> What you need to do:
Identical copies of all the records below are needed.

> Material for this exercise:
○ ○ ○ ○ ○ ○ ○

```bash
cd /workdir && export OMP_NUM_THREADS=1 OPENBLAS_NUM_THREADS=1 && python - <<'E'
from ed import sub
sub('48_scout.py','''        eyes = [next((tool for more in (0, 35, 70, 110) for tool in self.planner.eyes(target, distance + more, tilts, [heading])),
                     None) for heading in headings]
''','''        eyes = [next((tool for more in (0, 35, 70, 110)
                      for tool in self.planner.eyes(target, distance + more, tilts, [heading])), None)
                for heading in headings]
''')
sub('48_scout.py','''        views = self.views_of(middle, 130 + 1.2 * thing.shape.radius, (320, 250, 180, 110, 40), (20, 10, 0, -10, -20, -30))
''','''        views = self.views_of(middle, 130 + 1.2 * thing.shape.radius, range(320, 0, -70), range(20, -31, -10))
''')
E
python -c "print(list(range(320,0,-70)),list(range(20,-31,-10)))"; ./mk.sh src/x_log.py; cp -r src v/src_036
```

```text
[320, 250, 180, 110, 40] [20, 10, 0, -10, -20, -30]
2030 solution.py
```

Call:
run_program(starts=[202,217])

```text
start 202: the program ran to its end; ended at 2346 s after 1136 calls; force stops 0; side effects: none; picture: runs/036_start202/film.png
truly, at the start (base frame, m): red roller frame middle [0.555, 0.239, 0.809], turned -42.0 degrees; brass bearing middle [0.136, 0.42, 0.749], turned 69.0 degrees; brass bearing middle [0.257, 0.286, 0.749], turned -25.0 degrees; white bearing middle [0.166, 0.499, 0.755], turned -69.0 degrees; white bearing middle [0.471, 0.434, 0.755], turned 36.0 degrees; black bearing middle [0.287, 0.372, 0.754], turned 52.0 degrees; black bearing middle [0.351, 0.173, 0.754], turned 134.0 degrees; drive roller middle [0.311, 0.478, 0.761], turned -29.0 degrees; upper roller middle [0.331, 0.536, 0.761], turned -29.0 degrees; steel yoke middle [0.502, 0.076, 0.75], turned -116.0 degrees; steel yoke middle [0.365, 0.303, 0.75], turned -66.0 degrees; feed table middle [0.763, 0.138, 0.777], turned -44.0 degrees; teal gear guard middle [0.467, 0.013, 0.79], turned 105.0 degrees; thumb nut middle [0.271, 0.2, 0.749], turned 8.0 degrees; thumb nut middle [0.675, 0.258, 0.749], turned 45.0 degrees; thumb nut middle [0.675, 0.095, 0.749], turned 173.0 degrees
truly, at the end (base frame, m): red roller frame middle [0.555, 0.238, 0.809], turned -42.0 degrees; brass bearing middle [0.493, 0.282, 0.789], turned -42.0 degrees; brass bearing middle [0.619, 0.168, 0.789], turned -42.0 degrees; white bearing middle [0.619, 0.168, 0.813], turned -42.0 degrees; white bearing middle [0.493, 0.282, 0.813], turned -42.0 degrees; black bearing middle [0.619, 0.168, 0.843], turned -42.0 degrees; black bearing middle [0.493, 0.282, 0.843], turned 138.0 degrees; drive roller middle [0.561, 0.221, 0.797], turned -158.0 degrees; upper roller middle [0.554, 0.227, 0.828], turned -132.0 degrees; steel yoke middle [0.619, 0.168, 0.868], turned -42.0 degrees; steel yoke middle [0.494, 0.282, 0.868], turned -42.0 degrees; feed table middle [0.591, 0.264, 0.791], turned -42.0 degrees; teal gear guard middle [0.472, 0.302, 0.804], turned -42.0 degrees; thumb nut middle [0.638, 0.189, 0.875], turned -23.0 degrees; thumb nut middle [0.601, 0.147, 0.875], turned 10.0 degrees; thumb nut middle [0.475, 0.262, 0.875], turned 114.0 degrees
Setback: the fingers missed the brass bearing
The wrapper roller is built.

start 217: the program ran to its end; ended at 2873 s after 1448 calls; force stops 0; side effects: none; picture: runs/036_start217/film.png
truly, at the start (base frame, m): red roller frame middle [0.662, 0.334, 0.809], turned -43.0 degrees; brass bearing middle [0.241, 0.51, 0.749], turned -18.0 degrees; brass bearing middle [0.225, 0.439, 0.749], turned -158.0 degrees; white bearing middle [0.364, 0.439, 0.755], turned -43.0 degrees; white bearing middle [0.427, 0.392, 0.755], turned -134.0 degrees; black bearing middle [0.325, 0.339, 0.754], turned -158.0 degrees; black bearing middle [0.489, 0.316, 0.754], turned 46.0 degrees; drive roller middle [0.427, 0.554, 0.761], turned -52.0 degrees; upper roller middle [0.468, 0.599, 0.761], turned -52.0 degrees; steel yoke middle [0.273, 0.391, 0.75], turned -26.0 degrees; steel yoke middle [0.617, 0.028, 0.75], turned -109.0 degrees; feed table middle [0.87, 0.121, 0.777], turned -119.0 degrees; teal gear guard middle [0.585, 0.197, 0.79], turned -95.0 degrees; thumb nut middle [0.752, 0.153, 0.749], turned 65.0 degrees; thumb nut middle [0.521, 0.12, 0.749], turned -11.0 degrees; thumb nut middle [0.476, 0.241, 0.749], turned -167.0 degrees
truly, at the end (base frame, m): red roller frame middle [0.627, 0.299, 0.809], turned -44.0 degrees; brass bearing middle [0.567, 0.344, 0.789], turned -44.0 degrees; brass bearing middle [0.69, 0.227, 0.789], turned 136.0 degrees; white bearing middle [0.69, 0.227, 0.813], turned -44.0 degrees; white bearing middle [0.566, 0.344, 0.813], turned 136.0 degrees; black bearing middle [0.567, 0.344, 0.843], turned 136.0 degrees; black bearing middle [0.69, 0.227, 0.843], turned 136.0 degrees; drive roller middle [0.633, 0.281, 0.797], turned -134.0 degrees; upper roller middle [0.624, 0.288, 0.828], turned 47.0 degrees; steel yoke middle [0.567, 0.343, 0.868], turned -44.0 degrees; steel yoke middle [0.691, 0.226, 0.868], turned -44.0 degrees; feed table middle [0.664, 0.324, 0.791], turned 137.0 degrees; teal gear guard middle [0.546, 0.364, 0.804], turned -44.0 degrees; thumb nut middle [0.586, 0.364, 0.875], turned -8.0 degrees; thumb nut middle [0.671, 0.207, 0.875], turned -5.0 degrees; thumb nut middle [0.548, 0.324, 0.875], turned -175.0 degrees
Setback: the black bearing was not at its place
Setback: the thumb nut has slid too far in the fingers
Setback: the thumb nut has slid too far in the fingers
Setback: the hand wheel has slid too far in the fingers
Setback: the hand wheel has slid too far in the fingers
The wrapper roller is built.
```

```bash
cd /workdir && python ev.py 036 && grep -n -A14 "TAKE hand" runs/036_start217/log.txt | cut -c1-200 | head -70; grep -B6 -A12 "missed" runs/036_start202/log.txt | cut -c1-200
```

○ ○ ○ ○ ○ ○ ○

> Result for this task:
```bash
cd /workdir && export OMP_NUM_THREADS=1 OPENBLAS_NUM_THREADS=1 && python - <<'E'
from ed import sub
sub('48_scout.py','''        eyes = [next((tool for more in (0, 35, 70, 110) for tool in self.planner.eyes(target, distance + more, tilts, [heading])),
                     None) for heading in headings]
''','''        eyes = [next((tool for more in (0, 35, 70, 110)
                      for tool in self.planner.eyes(target, distance + more, tilts, [heading])), None)
                for heading in headings]
''')
sub('48_scout.py','''        views = self.views_of(middle, 130 + 1.2 * thing.shape.radius, (320, 250, 180, 110, 40), (20, 10, 0, -10, -20, -30))
''','''        views = self.views_of(middle, 130 + 1.2 * thing.shape.radius, range(320, 0, -70), range(20, -31, -10))
''')
E
python -c "print(list(range(320,0,-70)),list(range(20,-31,-10)))"; ./mk.sh src/x_log.py; cp -r src v/src_036
```

```text
[320, 250, 180, 110, 40] [20, 10, 0, -10, -20, -30]
2030 solution.py
```

Call:
run_program(starts=[202,217])

```text
start 202: the program ran to its end; ended at 2346 s after 1136 calls; force stops 0; side effects: none; picture: runs/036_start202/film.png
truly, at the start (base frame, m): red roller frame middle [0.555, 0.239, 0.809], turned -42.0 degrees; brass bearing middle [0.136, 0.42, 0.749], turned 69.0 degrees; brass bearing middle [0.257, 0.286, 0.749], turned -25.0 degrees; white bearing middle [0.166, 0.499, 0.755], turned -69.0 degrees; white bearing middle [0.471, 0.434, 0.755], turned 36.0 degrees; black bearing middle [0.287, 0.372, 0.754], turned 52.0 degrees; black bearing middle [0.351, 0.173, 0.754], turned 134.0 degrees; drive roller middle [0.311, 0.478, 0.761], turned -29.0 degrees; upper roller middle [0.331, 0.536, 0.761], turned -29.0 degrees; steel yoke middle [0.502, 0.076, 0.75], turned -116.0 degrees; steel yoke middle [0.365, 0.303, 0.75], turned -66.0 degrees; feed table middle [0.763, 0.138, 0.777], turned -44.0 degrees; teal gear guard middle [0.467, 0.013, 0.79], turned 105.0 degrees; thumb nut middle [0.271, 0.2, 0.749], turned 8.0 degrees; thumb nut middle [0.675, 0.258, 0.749], turned 45.0 degrees; thumb nut middle [0.675, 0.095, 0.749], turned 173.0 degrees
truly, at the end (base frame, m): red roller frame middle [0.555, 0.238, 0.809], turned -42.0 degrees; brass bearing middle [0.493, 0.282, 0.789], turned -42.0 degrees; brass bearing middle [0.619, 0.168, 0.789], turned -42.0 degrees; white bearing middle [0.619, 0.168, 0.813], turned -42.0 degrees; white bearing middle [0.493, 0.282, 0.813], turned -42.0 degrees; black bearing middle [0.619, 0.168, 0.843], turned -42.0 degrees; black bearing middle [0.493, 0.282, 0.843], turned 138.0 degrees; drive roller middle [0.561, 0.221, 0.797], turned -158.0 degrees; upper roller middle [0.554, 0.227, 0.828], turned -132.0 degrees; steel yoke middle [0.619, 0.168, 0.868], turned -42.0 degrees; steel yoke middle [0.494, 0.282, 0.868], turned -42.0 degrees; feed table middle [0.591, 0.264, 0.791], turned -42.0 degrees; teal gear guard middle [0.472, 0.302, 0.804], turned -42.0 degrees; thumb nut middle [0.638, 0.189, 0.875], turned -23.0 degrees; thumb nut middle [0.601, 0.147, 0.875], turned 10.0 degrees; thumb nut middle [0.475, 0.262, 0.875], turned 114.0 degrees
Setback: the fingers missed the brass bearing
The wrapper roller is built.

start 217: the program ran to its end; ended at 2873 s after 1448 calls; force stops 0; side effects: none; picture: runs/036_start217/film.png
truly, at the start (base frame, m): red roller frame middle [0.662, 0.334, 0.809], turned -43.0 degrees; brass bearing middle [0.241, 0.51, 0.749], turned -18.0 degrees; brass bearing middle [0.225, 0.439, 0.749], turned -158.0 degrees; white bearing middle [0.364, 0.439, 0.755], turned -43.0 degrees; white bearing middle [0.427, 0.392, 0.755], turned -134.0 degrees; black bearing middle [0.325, 0.339, 0.754], turned -158.0 degrees; black bearing middle [0.489, 0.316, 0.754], turned 46.0 degrees; drive roller middle [0.427, 0.554, 0.761], turned -52.0 degrees; upper roller middle [0.468, 0.599, 0.761], turned -52.0 degrees; steel yoke middle [0.273, 0.391, 0.75], turned -26.0 degrees; steel yoke middle [0.617, 0.028, 0.75], turned -109.0 degrees; feed table middle [0.87, 0.121, 0.777], turned -119.0 degrees; teal gear guard middle [0.585, 0.197, 0.79], turned -95.0 degrees; thumb nut middle [0.752, 0.153, 0.749], turned 65.0 degrees; thumb nut middle [0.521, 0.12, 0.749], turned -11.0 degrees; thumb nut middle [0.476, 0.241, 0.749], turned -167.0 degrees
truly, at the end (base frame, m): red roller frame middle [0.627, 0.299, 0.809], turned -44.0 degrees; brass bearing middle [0.567, 0.344, 0.789], turned -44.0 degrees; brass bearing middle [0.69, 0.227, 0.789], turned 136.0 degrees; white bearing middle [0.69, 0.227, 0.813], turned -44.0 degrees; white bearing middle [0.566, 0.344, 0.813], turned 136.0 degrees; black bearing middle [0.567, 0.344, 0.843], turned 136.0 degrees; black bearing middle [0.69, 0.227, 0.843], turned 136.0 degrees; drive roller middle [0.633, 0.281, 0.797], turned -134.0 degrees; upper roller middle [0.624, 0.288, 0.828], turned 47.0 degrees; steel yoke middle [0.567, 0.343, 0.868], turned -44.0 degrees; steel yoke middle [0.691, 0.226, 0.868], turned -44.0 degrees; feed table middle [0.664, 0.324, 0.791], turned 137.0 degrees; teal gear guard middle [0.546, 0.364, 0.804], turned -44.0 degrees; thumb nut middle [0.586, 0.364, 0.875], turned -8.0 degrees; thumb nut middle [0.671, 0.207, 0.875], turned -5.0 degrees; thumb nut middle [0.548, 0.324, 0.875], turned -175.0 degrees
Setback: the black bearing was not at its place
Setback: the thumb nut has slid too far in the fingers
Setback: the thumb nut has slid too far in the fingers
Setback: the hand wheel has slid too far in the fingers
Setback: the hand wheel has slid too far in the fingers
The wrapper roller is built.
```

```bash
cd /workdir && python ev.py 036 && grep -n -A14 "TAKE hand" runs/036_start217/log.txt | cut -c1-200 | head -70; grep -B6 -A12 "missed" runs/036_start202/log.txt | cut -c1-200
```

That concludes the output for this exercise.